Zdjęcie ilustracyjne.
W okresie wakacyjnym polskie pociągi często są przepełnione. Podróżni narzekają nie tylko na brak miejsca, ale też na opóźnienia i nagłe zmiany w składach. Do redakcji zgłosiła się pasażerka, która w ostatnich tygodniach przeżyła wyjątkowo frustrującą sytuację w trakcie podróży z Gliwic – mimo posiadanej rezerwacji nie mogła usiąść na swoim miejscu.
Coraz częściej pojawiają się skargi na sytuacje, w których osoby z wykupioną miejscówką nie mogą znaleźć swojego miejsca, ponieważ wagon, do którego przypisany był bilet, nie został dołączony do pociągu, np. z powodu awarii. Problem potęgują pasażerowie podróżujący z rowerami, którzy szukają wolnej przestrzeni w zatłoczonych korytarzach, oraz osoby zmuszone w ostatniej chwili przesiadać się do innego składu.
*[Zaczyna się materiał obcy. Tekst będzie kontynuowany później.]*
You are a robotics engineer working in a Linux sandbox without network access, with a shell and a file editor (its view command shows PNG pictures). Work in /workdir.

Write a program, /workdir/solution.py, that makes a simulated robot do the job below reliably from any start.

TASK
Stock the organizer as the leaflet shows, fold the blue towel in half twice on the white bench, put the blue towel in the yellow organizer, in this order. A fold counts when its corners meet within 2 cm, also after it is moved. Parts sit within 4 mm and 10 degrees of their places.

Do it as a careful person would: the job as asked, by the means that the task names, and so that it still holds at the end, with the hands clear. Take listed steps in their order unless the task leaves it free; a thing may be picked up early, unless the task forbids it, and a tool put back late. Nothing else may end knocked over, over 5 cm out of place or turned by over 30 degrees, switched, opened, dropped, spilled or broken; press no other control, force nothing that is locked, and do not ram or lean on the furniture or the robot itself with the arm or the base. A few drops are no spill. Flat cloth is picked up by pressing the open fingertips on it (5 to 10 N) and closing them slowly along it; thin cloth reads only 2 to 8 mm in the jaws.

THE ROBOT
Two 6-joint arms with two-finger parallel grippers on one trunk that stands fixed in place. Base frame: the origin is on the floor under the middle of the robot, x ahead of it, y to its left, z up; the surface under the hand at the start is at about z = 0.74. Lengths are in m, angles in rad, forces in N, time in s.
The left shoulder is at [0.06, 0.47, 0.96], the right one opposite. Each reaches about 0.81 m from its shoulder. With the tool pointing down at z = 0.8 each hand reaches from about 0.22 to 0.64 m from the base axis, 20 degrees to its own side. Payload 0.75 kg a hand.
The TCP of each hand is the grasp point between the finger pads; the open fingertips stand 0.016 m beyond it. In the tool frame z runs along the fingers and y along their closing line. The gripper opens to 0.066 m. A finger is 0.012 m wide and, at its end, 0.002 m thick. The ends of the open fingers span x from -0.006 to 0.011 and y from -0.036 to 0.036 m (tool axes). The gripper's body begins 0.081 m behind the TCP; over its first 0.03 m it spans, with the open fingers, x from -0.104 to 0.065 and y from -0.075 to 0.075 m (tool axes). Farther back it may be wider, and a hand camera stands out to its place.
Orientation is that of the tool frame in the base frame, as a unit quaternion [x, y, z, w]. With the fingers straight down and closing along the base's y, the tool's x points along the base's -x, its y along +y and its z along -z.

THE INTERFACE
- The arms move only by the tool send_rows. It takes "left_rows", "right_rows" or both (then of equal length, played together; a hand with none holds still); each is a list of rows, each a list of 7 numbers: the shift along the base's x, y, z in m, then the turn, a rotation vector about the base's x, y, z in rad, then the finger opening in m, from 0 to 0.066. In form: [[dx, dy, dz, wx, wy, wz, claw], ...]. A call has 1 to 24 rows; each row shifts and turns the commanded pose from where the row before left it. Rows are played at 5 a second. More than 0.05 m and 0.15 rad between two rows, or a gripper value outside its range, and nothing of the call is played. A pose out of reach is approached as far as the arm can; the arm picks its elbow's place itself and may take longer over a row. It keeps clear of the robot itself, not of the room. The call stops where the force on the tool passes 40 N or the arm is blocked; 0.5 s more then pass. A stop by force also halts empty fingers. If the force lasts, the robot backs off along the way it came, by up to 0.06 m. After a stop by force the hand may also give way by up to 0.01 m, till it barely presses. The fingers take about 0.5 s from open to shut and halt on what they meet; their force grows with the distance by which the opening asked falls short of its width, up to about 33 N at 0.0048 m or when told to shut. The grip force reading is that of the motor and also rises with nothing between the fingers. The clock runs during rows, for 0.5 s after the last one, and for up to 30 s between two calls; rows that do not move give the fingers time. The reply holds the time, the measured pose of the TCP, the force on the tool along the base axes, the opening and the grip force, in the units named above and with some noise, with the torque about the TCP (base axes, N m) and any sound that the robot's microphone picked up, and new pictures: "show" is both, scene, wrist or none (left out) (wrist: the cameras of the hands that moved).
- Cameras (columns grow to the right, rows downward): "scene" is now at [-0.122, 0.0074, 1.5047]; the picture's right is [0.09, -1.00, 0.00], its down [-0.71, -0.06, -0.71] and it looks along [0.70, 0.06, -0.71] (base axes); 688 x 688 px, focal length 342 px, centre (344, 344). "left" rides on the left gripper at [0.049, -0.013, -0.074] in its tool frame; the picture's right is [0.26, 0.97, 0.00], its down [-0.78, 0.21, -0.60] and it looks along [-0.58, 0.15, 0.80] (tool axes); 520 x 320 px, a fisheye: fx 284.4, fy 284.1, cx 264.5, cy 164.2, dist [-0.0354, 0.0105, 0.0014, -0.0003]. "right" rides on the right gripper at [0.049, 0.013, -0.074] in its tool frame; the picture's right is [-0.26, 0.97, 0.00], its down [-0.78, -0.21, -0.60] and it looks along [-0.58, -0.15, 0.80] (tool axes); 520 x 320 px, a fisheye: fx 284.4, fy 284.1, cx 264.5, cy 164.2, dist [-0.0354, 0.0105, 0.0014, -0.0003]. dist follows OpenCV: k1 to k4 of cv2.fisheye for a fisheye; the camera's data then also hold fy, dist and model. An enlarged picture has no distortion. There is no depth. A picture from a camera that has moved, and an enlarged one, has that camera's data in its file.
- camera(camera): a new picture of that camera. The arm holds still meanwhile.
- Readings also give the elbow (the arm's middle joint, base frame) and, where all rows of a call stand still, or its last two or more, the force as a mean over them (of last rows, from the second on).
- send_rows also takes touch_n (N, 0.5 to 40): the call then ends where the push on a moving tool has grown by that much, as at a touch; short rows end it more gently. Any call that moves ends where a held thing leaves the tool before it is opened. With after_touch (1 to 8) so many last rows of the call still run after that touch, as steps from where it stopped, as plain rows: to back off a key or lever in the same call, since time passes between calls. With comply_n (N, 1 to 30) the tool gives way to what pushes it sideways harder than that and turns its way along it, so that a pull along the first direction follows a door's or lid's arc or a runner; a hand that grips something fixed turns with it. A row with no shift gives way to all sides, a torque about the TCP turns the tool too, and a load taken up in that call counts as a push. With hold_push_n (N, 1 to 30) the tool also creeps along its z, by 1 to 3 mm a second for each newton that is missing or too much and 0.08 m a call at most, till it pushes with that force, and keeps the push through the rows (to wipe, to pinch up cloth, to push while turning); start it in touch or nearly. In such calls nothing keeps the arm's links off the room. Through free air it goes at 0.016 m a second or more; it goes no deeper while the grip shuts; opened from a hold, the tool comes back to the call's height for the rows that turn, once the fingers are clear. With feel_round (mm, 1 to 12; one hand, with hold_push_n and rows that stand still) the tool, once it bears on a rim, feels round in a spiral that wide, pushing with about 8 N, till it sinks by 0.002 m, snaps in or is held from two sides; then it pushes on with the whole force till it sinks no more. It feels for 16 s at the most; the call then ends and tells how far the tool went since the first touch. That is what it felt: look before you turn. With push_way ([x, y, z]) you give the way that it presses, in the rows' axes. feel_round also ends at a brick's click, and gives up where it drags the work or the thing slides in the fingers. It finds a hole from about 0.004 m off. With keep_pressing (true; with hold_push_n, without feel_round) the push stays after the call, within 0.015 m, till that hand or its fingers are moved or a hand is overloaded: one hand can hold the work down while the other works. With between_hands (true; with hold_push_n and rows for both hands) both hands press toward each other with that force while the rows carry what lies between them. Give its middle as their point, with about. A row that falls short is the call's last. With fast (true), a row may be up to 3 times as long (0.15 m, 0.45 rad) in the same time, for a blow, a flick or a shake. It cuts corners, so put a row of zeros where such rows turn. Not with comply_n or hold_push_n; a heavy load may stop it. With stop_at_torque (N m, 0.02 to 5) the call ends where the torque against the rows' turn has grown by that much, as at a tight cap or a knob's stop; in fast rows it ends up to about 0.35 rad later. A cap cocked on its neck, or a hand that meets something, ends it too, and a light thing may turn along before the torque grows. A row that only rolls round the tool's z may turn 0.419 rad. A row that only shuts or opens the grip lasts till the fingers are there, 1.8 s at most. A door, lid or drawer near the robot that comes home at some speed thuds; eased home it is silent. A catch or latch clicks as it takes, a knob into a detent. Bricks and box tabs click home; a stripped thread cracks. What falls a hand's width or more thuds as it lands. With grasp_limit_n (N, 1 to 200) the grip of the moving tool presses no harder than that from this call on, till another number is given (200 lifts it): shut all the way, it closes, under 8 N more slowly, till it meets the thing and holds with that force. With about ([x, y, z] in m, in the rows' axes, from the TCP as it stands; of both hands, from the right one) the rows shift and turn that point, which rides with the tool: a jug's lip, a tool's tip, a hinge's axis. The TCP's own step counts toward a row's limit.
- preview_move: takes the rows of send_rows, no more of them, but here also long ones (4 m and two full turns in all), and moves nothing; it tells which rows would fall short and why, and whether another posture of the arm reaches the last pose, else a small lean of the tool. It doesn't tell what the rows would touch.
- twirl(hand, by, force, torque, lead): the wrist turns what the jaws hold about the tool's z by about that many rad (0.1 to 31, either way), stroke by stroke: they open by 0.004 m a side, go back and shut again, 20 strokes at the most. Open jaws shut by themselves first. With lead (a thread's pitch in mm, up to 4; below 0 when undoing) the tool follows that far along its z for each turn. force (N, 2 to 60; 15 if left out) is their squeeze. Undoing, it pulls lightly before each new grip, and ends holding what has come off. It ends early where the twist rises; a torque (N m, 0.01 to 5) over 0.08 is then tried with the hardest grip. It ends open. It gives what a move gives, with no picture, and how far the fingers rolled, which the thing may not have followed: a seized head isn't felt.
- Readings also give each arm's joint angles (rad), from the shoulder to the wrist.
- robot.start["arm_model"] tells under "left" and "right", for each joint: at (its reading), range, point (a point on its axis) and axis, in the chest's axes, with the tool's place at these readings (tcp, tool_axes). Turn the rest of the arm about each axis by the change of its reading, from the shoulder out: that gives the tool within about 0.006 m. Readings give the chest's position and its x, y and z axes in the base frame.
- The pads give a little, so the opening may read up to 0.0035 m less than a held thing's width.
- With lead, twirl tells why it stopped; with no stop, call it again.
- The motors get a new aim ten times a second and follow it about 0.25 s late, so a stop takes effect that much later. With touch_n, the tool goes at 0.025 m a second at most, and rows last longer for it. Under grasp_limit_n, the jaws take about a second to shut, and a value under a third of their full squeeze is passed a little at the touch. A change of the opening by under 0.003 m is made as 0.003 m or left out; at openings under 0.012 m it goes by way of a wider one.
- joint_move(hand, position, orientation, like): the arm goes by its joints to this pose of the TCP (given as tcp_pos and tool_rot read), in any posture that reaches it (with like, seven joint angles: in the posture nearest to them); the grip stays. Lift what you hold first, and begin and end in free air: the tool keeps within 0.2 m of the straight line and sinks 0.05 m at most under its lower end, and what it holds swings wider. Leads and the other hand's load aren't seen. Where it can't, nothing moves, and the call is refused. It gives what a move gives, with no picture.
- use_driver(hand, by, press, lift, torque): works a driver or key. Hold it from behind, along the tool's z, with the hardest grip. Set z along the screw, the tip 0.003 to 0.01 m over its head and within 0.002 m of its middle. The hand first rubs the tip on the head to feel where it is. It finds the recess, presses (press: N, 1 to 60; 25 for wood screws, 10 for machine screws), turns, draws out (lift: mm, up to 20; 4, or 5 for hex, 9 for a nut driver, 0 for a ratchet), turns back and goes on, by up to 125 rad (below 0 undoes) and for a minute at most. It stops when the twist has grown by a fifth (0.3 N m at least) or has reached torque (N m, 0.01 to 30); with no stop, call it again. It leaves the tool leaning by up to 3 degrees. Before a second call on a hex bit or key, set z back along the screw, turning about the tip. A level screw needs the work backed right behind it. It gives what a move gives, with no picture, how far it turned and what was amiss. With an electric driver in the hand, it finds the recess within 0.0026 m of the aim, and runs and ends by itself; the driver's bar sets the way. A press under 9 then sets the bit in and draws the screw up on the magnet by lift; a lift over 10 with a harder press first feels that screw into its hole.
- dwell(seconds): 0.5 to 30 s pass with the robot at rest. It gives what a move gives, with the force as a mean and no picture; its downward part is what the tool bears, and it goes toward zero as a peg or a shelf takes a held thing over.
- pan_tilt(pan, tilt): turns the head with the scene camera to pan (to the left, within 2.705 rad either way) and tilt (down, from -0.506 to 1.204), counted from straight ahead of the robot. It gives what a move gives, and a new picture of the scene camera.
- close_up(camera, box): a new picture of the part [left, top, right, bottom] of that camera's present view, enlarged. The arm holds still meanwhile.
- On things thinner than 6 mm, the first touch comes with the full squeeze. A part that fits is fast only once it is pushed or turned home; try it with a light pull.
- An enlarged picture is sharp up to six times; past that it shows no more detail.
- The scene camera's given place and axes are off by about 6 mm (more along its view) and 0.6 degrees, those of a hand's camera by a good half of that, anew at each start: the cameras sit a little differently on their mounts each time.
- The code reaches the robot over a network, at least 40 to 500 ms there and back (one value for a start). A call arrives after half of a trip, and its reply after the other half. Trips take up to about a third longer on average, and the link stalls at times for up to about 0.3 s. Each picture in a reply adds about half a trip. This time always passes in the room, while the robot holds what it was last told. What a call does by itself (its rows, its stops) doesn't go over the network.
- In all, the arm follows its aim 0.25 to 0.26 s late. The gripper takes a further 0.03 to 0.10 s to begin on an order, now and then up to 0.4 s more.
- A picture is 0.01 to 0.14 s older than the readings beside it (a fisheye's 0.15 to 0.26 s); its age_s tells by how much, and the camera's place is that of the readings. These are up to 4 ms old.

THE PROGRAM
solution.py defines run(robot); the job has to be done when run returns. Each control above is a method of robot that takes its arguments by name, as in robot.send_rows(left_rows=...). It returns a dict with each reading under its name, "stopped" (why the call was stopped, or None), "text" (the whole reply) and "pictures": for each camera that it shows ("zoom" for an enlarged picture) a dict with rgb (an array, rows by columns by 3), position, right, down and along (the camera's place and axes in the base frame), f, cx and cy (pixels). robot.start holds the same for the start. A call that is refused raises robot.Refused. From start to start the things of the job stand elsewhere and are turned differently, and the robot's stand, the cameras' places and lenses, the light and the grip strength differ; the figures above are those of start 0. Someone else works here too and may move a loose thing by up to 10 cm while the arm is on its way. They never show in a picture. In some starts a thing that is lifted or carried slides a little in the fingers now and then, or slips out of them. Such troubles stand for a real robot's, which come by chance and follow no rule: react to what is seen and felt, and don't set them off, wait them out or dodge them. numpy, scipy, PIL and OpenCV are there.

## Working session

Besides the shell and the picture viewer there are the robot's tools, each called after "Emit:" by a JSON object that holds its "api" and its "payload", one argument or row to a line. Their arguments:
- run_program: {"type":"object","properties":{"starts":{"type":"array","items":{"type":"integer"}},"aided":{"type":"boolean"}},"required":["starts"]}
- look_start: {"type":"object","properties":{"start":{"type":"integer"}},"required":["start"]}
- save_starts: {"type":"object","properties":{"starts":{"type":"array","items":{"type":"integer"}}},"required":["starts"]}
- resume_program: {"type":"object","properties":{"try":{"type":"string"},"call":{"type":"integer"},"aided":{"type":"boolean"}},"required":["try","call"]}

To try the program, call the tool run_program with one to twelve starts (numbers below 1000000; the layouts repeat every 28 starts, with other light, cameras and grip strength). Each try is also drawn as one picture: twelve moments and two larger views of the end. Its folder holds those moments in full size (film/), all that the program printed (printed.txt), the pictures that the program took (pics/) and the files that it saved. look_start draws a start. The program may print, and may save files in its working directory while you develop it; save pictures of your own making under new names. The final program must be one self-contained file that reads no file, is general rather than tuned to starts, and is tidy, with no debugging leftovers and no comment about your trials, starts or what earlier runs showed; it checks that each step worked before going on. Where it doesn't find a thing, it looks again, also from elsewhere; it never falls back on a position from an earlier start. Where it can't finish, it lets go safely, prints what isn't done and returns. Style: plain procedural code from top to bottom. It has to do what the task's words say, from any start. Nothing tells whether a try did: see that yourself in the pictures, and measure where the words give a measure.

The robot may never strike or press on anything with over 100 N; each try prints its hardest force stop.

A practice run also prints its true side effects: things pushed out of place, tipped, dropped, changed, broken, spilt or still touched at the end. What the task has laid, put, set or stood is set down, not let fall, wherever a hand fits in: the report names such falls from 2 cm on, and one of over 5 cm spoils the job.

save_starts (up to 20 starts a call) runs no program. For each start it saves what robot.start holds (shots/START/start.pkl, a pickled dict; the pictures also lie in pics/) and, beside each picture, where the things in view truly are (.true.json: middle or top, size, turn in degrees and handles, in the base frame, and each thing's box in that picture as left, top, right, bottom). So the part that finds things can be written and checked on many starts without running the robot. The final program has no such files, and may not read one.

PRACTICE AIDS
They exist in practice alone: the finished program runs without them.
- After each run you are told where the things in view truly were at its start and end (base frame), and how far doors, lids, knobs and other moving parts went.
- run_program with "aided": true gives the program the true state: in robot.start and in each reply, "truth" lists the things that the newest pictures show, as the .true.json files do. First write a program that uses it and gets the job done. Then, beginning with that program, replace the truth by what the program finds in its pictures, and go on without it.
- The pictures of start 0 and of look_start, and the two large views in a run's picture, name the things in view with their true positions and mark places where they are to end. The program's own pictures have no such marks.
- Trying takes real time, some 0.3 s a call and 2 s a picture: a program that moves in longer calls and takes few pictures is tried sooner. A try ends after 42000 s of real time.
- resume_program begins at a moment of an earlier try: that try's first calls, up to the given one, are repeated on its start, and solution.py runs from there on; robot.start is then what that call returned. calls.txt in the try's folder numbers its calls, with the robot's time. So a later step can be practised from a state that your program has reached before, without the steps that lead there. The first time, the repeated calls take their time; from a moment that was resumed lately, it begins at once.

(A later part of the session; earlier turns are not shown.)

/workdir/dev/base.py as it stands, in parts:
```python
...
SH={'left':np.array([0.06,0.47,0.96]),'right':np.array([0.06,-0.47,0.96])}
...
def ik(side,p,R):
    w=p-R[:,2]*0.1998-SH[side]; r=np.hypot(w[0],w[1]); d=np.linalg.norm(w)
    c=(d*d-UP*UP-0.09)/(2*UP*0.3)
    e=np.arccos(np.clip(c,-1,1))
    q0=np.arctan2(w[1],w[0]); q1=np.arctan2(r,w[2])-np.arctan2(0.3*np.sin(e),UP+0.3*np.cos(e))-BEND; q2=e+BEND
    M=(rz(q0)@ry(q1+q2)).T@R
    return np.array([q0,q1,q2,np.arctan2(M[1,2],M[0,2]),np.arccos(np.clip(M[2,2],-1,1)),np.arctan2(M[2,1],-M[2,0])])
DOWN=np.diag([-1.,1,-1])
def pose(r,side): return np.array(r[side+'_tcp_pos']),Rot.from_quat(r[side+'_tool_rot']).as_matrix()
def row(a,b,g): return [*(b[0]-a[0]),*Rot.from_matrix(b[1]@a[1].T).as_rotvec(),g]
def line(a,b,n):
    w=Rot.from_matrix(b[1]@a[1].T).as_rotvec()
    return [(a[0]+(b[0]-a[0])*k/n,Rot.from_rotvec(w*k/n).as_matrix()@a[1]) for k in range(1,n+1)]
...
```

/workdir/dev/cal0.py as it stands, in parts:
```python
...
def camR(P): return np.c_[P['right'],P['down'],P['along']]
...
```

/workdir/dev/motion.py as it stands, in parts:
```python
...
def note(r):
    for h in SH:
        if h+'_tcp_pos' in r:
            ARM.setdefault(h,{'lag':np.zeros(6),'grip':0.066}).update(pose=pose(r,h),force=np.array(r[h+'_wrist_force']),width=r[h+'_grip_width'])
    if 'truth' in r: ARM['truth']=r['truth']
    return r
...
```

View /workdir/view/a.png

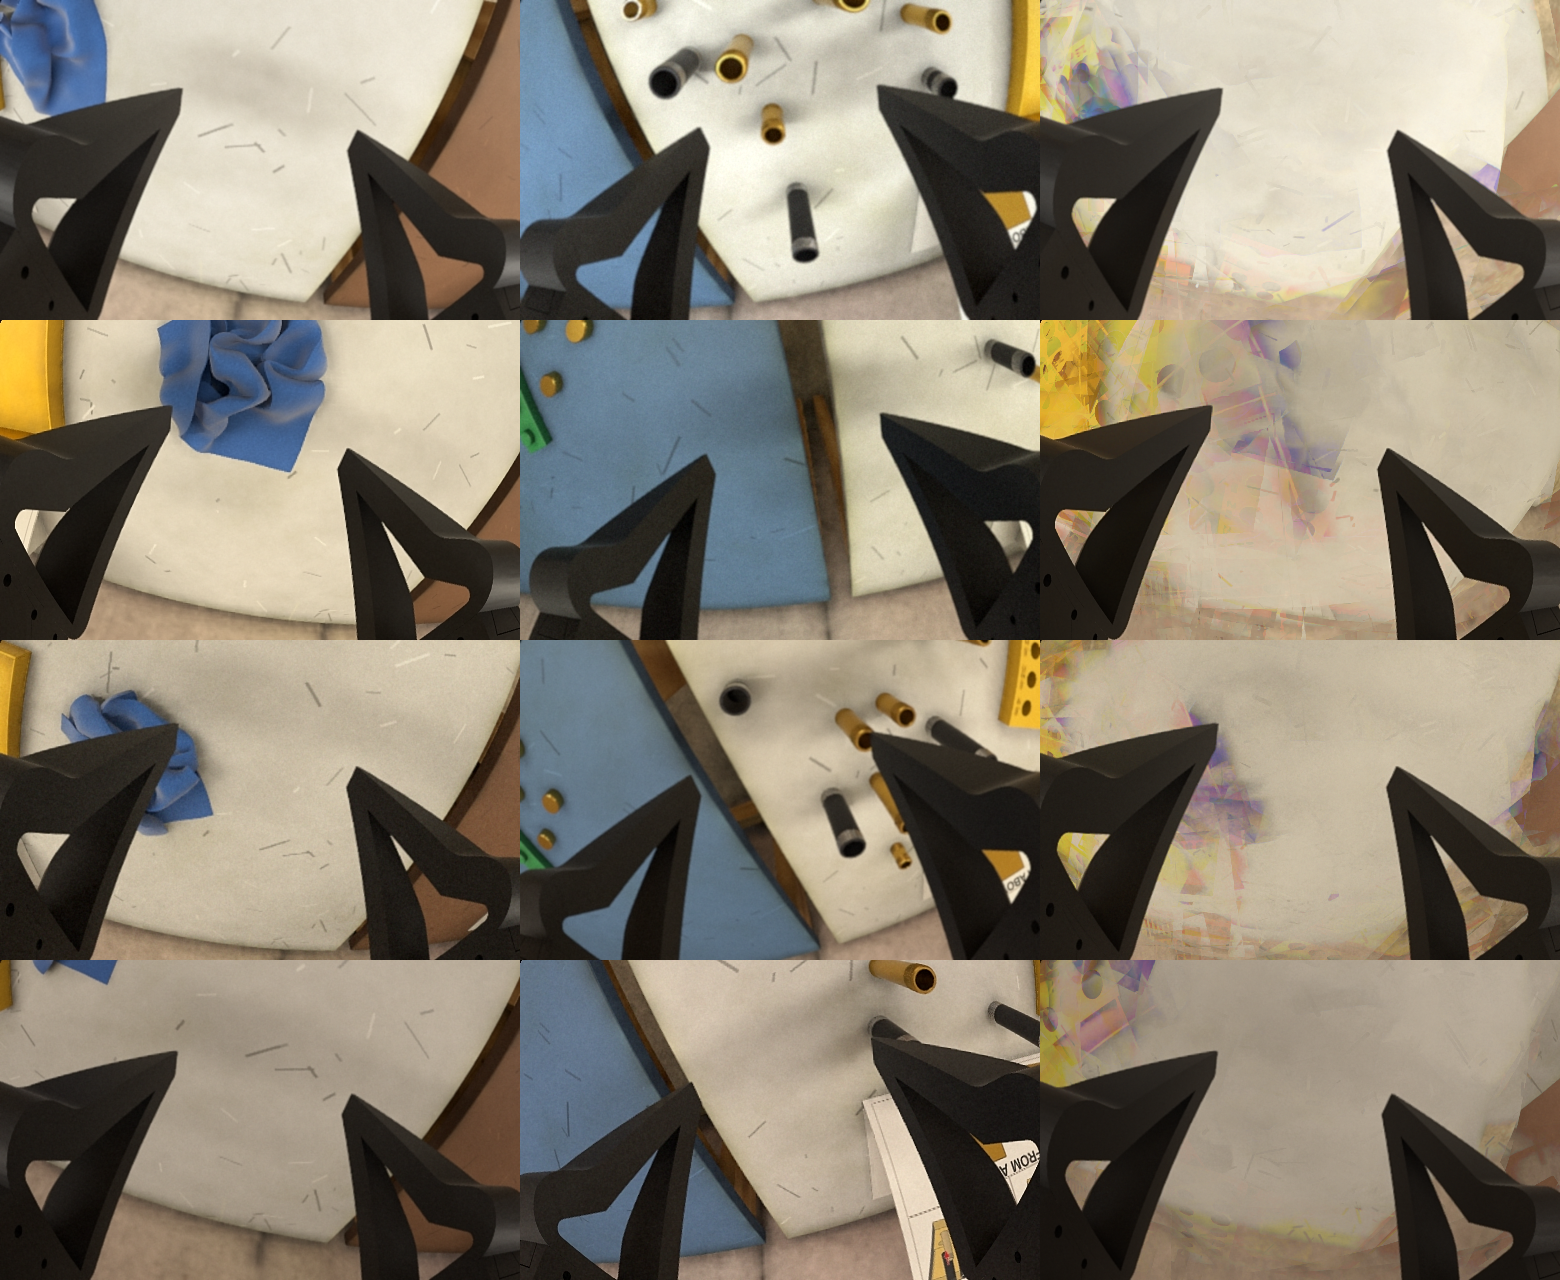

Takie okoliczności powodują zdenerwowanie, a czasem wręcz zniechęcają do kolejnych podróży.
Jedna z pasażerek opisała swoją próbę wejścia do pociągu w Gliwicach jako „paranoję”. Jak relacjonuje, nie chodziło wyłącznie o brak wolnych miejsc, lecz także o kompletny chaos z rezerwacjami. – Ludzie wsiadali z rowerami, mieli bilety na wagony, które w ogóle nie znalazły się w składzie – wspomina. Podobne historie spotkały również jej znajomych.
Podróże koleją w wakacje coraz częściej oznaczają nerwowe szukanie miejsca, brak wagonów z miejscówkami czy konieczność wędrowania po całym pociągu. W szczycie sezonu pasażerowie muszą liczyć się z takimi niedogodnościami.